Mark Kennedy of the Associated Press called the film "cheer-at-the-screen fun" and awarded it 3.5 out of 4 stars, lauding Boyega's performance and his chemistry with Spaeny, while also commending DeKnight for using daylight instead of the rainy night settings of del Toro. Ethan Sacks of New York Daily News gave the film 3 out of 5 stars, and was also positive of Boyega's and Spaeny's performances, comparing Boyega's character to Han Solo. However, he criticized the dense backstories of the characters, noting that, "a movie about massive monster-fighting robots doesn't need so much engineering".

Richard Roeper of the Chicago Sun-Times gave the film 2 out of 4 stars, saying: "The climactic battle drags on forever and looks like a high-tech update of a monster movie clash of the titans from a half-century ago. Even the sight of the residents of Tokyo scrambling for their lives as a giant lizard monster stomps through the city serves only as a reminder we're sitting through a glorified B-movie with nothing new to say." David Ehrlich of IndieWire gave the film a "C−", calling it a "generic and diverting sequel that corrects some of the original's biggest mistakes while also highlighting some of its more eccentric charms".

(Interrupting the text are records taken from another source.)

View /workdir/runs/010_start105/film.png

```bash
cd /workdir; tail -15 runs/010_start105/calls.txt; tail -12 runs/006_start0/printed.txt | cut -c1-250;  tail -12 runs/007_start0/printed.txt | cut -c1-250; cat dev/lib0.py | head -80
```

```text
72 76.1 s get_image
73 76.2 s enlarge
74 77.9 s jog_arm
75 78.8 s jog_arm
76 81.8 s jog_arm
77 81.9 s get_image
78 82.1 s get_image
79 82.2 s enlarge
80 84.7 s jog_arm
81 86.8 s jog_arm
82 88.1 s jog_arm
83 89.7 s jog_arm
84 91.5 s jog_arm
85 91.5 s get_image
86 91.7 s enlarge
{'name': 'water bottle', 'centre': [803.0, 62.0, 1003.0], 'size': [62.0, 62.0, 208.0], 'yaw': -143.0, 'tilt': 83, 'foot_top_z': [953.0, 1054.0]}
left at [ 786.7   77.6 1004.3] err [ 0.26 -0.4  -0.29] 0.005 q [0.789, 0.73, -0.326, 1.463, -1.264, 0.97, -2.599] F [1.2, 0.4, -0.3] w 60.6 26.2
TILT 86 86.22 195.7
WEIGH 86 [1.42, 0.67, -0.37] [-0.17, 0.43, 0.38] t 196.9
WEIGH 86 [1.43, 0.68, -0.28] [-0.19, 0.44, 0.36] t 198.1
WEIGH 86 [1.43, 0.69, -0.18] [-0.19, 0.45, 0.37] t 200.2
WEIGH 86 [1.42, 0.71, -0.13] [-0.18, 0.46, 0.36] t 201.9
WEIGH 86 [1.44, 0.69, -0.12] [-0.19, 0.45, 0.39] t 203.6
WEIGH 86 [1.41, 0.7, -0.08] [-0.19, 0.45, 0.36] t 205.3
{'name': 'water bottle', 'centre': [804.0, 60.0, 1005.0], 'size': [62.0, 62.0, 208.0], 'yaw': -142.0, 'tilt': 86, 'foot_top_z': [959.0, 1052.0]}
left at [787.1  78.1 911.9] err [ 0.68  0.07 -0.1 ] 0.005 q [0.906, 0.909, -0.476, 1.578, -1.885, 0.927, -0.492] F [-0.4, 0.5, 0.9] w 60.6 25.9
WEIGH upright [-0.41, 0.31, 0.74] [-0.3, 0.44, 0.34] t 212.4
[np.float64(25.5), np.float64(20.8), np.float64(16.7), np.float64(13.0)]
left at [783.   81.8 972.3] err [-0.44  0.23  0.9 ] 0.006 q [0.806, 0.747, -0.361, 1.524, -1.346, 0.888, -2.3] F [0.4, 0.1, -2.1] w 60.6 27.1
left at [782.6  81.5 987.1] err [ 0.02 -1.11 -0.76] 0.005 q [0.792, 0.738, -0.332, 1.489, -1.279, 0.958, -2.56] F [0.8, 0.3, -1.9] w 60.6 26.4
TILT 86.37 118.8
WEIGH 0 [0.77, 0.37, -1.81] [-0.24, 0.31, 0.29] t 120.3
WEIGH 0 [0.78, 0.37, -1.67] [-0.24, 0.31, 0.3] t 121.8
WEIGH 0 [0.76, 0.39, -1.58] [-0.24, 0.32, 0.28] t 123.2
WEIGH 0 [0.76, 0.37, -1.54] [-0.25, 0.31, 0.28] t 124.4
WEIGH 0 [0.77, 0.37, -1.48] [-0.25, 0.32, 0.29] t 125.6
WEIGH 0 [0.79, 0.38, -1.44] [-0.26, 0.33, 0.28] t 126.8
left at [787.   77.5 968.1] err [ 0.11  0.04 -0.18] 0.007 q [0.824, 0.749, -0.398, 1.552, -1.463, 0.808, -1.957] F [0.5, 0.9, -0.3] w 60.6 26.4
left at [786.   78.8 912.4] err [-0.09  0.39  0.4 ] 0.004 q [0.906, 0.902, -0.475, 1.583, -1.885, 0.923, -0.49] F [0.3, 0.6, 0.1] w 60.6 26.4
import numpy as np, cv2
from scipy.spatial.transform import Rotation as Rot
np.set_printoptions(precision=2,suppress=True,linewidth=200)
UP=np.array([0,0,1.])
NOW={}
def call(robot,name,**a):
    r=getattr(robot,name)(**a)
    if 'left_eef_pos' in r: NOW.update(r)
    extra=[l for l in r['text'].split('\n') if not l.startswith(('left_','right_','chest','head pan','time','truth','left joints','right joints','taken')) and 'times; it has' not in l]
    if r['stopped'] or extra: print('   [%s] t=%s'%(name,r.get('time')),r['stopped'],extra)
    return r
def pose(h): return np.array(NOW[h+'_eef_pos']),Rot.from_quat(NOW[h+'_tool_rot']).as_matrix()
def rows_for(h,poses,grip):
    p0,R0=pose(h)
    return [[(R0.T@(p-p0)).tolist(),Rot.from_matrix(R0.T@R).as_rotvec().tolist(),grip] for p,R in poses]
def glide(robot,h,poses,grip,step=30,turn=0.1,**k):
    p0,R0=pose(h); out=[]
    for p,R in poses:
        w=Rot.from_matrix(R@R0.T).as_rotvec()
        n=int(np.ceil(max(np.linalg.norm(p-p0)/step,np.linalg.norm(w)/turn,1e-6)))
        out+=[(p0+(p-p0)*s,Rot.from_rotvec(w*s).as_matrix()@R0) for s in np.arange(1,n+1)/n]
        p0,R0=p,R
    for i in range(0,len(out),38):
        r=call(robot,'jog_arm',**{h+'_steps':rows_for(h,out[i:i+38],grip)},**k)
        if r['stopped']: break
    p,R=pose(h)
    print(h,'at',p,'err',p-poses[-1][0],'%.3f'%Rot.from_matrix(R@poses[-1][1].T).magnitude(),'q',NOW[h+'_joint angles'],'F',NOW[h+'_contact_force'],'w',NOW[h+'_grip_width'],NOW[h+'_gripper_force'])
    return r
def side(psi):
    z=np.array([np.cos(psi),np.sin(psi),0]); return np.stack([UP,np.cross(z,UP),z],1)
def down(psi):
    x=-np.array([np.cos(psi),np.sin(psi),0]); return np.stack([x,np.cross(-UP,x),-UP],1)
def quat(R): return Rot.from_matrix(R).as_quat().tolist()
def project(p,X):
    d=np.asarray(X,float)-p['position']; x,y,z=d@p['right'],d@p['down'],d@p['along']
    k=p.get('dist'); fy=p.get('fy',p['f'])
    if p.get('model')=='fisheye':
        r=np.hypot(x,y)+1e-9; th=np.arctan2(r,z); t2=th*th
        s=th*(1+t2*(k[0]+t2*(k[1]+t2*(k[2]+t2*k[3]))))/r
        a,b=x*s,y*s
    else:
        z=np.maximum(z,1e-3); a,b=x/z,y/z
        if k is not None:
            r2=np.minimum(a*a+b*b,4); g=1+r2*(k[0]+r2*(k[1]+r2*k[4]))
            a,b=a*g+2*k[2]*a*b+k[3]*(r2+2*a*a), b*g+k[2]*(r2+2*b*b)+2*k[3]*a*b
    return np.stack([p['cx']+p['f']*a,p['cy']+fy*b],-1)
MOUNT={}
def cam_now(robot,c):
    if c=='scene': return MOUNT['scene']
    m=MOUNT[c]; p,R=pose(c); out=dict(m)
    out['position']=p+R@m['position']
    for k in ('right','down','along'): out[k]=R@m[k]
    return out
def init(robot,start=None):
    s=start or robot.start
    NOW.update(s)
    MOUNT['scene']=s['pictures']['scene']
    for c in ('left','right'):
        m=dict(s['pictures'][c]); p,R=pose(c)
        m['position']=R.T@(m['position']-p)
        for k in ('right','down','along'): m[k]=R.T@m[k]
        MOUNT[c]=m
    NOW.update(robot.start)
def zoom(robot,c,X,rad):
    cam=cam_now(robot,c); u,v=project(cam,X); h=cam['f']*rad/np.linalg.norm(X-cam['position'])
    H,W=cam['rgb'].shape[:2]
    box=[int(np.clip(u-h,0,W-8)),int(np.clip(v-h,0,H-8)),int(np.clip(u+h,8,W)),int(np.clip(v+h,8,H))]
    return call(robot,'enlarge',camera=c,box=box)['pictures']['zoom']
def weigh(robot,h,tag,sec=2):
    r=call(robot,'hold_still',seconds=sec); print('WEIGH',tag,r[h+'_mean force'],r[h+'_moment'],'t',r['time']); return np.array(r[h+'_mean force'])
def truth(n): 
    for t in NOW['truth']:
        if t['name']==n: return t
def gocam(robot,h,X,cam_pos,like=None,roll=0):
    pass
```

Cary Darling of the Houston Chronicle gave it 1.5 out of 5 stars and called it the worst film of 2018 so far, being especially critical of its bland premise and pandering attempt at international marketability. Darling concluded, "Pacific Rim Uprising is a lot like the city-crunching monsters it stars: big, loud and as dull-witted as Homer Simpson roused from a medically induced coma. It's a rote, paint-by-numbers blockbuster that would be offensive in its mediocrity if it also weren't so relentlessly uninspired," and "all that's left is the robot brawling and the marketing." Ignatiy Vishnevetsky of The A.V. Club called the film an "impersonal sequel", stating, "simply put, it lacks its predecessor's curiosity about its world—its fascination with colorful backdrops and machines. Del Toro's movie [...] had an idealistic vision for its anime-influenced hobby-store pursuits [...] Pacific Rim Uprising offers only its spare parts." Similarly, Mick LaSalle of the San Francisco Chronicle noted that "DeKnight doesn't attempt to invest his monsters with majesty, the way Guillermo del Toro did in the previous film. With DeKnight it's just a lot of pounding, smashing and driving, purely functional".

===Accolades===
Pacific Rim Uprising was nominated in two categories at the 2018 Golden Trailer Awards: "Untouchable" (Inside Job) for Best Music and "Pacific Rim Uprising" (AV Squad) for Best Sound Editing. At the 2018 Teen Choice Awards, it received nominations for Choice Action Movie and Choice Action Movie Actor (Boyega).

==Franchise==
===Possible sequel===
In October 2017, five months before the film's release, DeKnight stated "If enough people show up to this, we've already talked about the plot of the third movie, and how the end of the third movie would expand the universe to a Star Wars/Star Trek-style [franchise or series] where you can go in many, many different directions... You can go main canon, you can go spin-offs, you can go one-offs. Yeah, that's the plan." DeKnight also talked about the possibility of a crossover with the MonsterVerse; co-writer T.S. Nowlin was a member of the writers' room for Godzilla vs. Kong. In January 2021, del Toro stated he had "no plans to return" for a third film. In December 2024, Steven S. DeKnight revealed details of a scrapped multiverse-based concept for an unmade sequel and said that he would like to see del Toro return to direct a future installment.

===Animated series===

On November 8, 2018, Netflix announced Pacific Rim: The Black, an original anime series that expands upon the story and universe of the two live-action films. The first seven-episode season was released on March 4, 2021, the second and final season was released on April 19, 2022.

==Other media==
===Comic book===
Legendary Comics released Pacific Rim: Aftermath on January 17, 2018. The six-issue comic book series serves as a bridge between the two films.